Я ушел. Я заперся в своей студии и, когда щелкнула задвижка, вздохнул полной грудью. Как иногда трудно переносить людей, вот этих обыкновенных, средних, которые совсем как все. А ведь мы у них в батраках.

Я люблю мою комнату. Люблю голубоватый холст на стенах и светлую полку с книгами и стол, за которым работаю, и то, что здесь нет ничего лишнего, ничего для других, только то, что нужно мне. Здесь я царь, здесь я один. Нет, здесь я никогда не знаю одиночества. Нас двое. Я и тот, кого я вызываю к жизни, кого не было до меня. Внутренним усилием создаю я его, вижу, как он ходит, двигается, говорит, как отражаются на этих движениях его страсти и желания. И мало-помалу из недр магического зеркала передо мной выступают сначала смутные, потом все более и более отчётливые очертания того, кого я делаю своим двойником. Это волнующая, мучительная и сладостная игра. Иногда он сопротивляется, прячется, обманывает меня лживыми ужимками, в которых я чувствую враждебность и ненависть. Но порой он сразу и открыто идет ко мне, сам торопит, требует, властвует. Тогда это подлинная радость.


Они бежали вдвоем по Морской, одна темноглазая, другая — светлоглазая, обе еще с той растерянной жизнерадостью, которая блестит на мордочках у котят и у очень молоденьких, хорошеньких девушек. Темноглазая вдруг остановилась, вся порозовела и громко сказала:

— Катя, да ведь это Катанов.

Господин с дамой шли мимо и рассмеялись. А Катя серьезно взглянула на меня, закусила губу и степенно схватила подругу за рукав.

— Ты с ума сошла?

Я приподнял шляпу и с изысканной вежливостью, вывезенной из нашего старого, помещичьего дома, сказал:

— Я действительно Катанов. Здравствуйте.

Я протянул черноглазой руку, и она, не думая, подала мне свою. Очень хорошо было пожать эту свежую, горячую ладонь.

— Ну, вот, мы и познакомились. Спасибо.

Я опять приподнял шляпу и пошел дальше. Я видел в молодых глазах страх, смущение, любопытство и лукавый смех. Я мог бы затянуть и развить эту встречу. Но я торопился на репетицию. Да и к чему? У меня нет, свойственной большинству актеров, физиологической жадности. Так лучше. Точно мне неожиданно поднесли к лицу букет ландышей.


Какие они все сапожники.

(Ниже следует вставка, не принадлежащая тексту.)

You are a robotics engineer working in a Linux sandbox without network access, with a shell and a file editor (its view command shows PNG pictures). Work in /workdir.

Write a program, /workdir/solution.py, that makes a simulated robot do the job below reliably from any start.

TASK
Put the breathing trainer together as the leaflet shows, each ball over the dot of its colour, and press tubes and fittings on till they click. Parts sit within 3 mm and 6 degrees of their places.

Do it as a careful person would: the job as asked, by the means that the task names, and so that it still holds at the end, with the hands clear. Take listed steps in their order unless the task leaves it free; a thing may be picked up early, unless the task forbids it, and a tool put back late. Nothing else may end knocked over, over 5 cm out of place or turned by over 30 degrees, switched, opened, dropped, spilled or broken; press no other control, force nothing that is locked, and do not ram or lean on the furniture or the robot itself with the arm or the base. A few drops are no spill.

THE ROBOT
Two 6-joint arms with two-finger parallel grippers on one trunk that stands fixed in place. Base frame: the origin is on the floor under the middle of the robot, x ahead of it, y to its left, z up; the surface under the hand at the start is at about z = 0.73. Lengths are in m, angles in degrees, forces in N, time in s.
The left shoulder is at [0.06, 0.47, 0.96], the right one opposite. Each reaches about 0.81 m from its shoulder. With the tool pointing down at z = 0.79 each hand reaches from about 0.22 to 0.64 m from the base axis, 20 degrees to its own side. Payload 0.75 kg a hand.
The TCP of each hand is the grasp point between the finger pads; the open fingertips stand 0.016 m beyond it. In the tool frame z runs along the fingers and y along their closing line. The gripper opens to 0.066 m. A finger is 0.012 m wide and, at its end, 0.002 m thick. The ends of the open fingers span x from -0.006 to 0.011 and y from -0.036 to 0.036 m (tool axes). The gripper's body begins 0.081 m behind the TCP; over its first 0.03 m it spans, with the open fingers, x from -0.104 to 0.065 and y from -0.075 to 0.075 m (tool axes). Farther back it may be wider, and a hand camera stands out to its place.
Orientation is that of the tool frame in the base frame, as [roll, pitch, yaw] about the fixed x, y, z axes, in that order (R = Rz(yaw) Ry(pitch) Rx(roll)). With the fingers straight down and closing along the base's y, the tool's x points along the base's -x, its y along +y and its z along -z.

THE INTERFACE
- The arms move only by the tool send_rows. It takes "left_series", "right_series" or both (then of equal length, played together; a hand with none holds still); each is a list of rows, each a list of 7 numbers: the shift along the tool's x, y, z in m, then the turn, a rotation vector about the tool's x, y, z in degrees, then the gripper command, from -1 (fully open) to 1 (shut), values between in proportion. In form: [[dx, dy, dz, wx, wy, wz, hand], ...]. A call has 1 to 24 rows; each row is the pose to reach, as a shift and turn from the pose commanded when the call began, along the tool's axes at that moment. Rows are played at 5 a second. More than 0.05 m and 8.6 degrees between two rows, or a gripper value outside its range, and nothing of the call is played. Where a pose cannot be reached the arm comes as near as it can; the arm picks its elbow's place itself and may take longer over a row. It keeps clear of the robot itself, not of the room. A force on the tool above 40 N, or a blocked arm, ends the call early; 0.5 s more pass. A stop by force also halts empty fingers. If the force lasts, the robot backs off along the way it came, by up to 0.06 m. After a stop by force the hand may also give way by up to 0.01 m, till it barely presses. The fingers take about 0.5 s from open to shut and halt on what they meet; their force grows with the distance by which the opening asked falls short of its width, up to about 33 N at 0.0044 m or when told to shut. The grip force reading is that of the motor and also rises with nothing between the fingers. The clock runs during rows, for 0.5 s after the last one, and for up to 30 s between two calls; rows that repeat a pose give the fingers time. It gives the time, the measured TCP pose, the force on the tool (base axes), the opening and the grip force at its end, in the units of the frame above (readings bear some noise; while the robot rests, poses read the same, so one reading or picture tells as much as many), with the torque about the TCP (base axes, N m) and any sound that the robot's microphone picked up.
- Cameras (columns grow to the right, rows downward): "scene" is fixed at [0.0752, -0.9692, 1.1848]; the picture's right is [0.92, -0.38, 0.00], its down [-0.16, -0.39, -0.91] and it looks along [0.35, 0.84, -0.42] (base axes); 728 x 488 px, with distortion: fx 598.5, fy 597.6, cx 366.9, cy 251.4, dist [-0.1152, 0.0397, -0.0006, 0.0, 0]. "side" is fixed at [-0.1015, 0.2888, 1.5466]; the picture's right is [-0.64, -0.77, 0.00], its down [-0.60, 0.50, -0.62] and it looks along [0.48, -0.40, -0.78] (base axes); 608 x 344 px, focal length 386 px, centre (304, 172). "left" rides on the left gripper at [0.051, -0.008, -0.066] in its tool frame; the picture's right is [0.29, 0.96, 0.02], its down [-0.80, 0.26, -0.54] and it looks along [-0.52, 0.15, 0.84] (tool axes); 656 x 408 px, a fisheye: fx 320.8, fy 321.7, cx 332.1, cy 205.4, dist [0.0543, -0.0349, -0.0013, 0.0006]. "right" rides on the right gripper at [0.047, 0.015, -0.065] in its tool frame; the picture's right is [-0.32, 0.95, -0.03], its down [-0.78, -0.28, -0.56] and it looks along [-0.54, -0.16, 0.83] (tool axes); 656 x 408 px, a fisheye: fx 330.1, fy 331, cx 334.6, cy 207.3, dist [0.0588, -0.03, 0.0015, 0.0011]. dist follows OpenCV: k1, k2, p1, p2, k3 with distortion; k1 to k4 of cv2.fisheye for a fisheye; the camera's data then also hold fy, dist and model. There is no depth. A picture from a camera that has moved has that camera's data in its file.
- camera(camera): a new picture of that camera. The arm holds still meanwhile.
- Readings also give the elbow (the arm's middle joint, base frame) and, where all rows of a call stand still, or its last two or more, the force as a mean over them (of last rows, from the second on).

Сегодня я чувствовал, что могу играть. Пьеса была глупая, как почти все, что нам теперь дают. Но есть там одно место, когда в двух старых товарищах пробуждается, под влиянием женщины, острая, стихийная враждебность друг к другу. Тут надо через оболочку культурного человека показать когти зверя. Я так и чувствовал свою роль. А те двое играли какую-то французскую комедию.

Я тупею, я обездариваюсь от них. Когда я смотрю на нашу труппу, я слышу, как стучат кости мертвецов.

Какая большая артистка Оленина. Как она умела быть шекспировской Дездемоной, чеховской Соней, ибсеновской Геддой. Отчего умела? Она и сейчас, наверное, так же хорошо играет. Может быть, даже еще лучше. Но тогда, в первой нашей провинциальной поездке, мы с ней оба учились. И, казалось, нет для нас ничего невозможного.

Она артистка Божьей милостью. Что-то в глазах, в голосе. Оттого так гордо поднимала она маленькую головку и говорила:

— Я свободная художница.

У другой это было бы смешно, но в ней была настоящая внутренняя гибкость, как в маленькой змейке.

Почему же, когда мы стали близки, она томила меня? В ней не было ни привередливости, ни бабства. Она была нежная и тонкая. Но иногда она уходила в себя, и эти громадные прозрачные глаза смотрели на меня так, точно я старая кулиса, а не ее любовник. В такие дни я дрожал от злости и ходил по сцене, как оплеванный.


— Настоящий художник иногда на сотни лет обгоняет толпу, тех, кому он несет себя. Неужели вы думаете, что при королеве Елизавете так понимали шекспировских женщин, как они виделись самому Шекспиру, как их понимал Гейне или как их творит Дузе? Хотя Шекспиру это, пожалуй, все равно было.

— Все равно-с? Ну, уж извините-с, художнику толпа нужна, как вода рыбе. Это вы, господа поэты, только притворяетесь, а попробуй вас на необитаемый остров посадить — волком взвоете.

У него фальцет и лицо клинушком, как у козлика. Он славный малый, этот профессор эстетики. Только мне всегда кажется, что он ботаник.

— Эй, magister, не мудрствуйте. Что вы понимаете в искусстве? Написали диссертацию об Аристотелевом катарсисе — и только. А, может быть, и слова-то такого не было, а просто безграмотные переписчики наврали.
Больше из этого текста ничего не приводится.